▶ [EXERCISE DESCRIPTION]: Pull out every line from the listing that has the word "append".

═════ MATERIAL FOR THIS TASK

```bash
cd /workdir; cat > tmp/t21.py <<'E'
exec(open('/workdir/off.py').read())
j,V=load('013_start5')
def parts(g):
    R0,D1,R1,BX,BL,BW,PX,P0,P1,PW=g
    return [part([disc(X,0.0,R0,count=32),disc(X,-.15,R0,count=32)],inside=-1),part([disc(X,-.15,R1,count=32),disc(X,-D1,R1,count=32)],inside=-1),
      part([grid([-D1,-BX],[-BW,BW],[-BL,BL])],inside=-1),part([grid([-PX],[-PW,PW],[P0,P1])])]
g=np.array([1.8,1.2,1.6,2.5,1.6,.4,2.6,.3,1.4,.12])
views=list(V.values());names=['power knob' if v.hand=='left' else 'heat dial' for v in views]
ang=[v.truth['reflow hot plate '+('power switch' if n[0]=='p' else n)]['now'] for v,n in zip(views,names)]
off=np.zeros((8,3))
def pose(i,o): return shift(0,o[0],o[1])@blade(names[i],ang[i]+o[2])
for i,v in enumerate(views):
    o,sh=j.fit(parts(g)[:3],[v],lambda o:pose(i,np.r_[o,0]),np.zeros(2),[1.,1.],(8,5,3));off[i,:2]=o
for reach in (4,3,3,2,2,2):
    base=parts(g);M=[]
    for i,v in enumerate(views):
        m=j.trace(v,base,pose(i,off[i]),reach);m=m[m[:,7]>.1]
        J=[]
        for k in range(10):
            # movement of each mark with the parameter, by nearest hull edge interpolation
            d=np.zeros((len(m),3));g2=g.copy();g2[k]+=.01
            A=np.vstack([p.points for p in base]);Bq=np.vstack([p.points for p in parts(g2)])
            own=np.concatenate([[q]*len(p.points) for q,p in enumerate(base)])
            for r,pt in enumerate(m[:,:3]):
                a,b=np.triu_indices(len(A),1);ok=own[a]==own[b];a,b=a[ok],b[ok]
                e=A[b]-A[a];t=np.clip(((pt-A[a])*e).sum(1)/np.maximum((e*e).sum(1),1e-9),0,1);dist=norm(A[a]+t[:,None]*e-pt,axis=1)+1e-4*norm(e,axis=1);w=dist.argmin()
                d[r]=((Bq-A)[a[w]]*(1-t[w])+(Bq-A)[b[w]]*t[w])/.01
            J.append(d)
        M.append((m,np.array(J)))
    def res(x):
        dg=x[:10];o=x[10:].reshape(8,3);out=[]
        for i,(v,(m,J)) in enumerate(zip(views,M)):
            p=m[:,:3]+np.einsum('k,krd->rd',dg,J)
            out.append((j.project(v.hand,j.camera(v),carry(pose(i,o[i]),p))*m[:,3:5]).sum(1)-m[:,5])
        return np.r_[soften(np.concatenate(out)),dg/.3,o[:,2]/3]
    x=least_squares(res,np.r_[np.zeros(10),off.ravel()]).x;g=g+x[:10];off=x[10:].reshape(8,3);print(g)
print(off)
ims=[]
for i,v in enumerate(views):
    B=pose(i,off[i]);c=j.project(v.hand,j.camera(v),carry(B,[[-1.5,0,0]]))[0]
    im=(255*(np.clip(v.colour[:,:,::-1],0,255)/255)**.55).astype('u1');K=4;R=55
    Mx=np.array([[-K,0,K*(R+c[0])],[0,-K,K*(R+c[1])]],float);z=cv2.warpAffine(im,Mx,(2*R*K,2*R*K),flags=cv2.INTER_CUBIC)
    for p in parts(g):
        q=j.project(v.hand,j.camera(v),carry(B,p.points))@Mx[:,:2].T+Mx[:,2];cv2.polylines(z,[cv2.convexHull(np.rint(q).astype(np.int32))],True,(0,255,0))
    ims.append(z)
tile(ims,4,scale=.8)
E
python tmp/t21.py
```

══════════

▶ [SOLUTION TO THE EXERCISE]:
            J.append(d)
        M.append((m,np.array(J)))
            out.append((j.project(v.hand,j.camera(v),carry(pose(i,o[i]),p))*m[:,3:5]).sum(1)-m[:,5])
    ims.append(z)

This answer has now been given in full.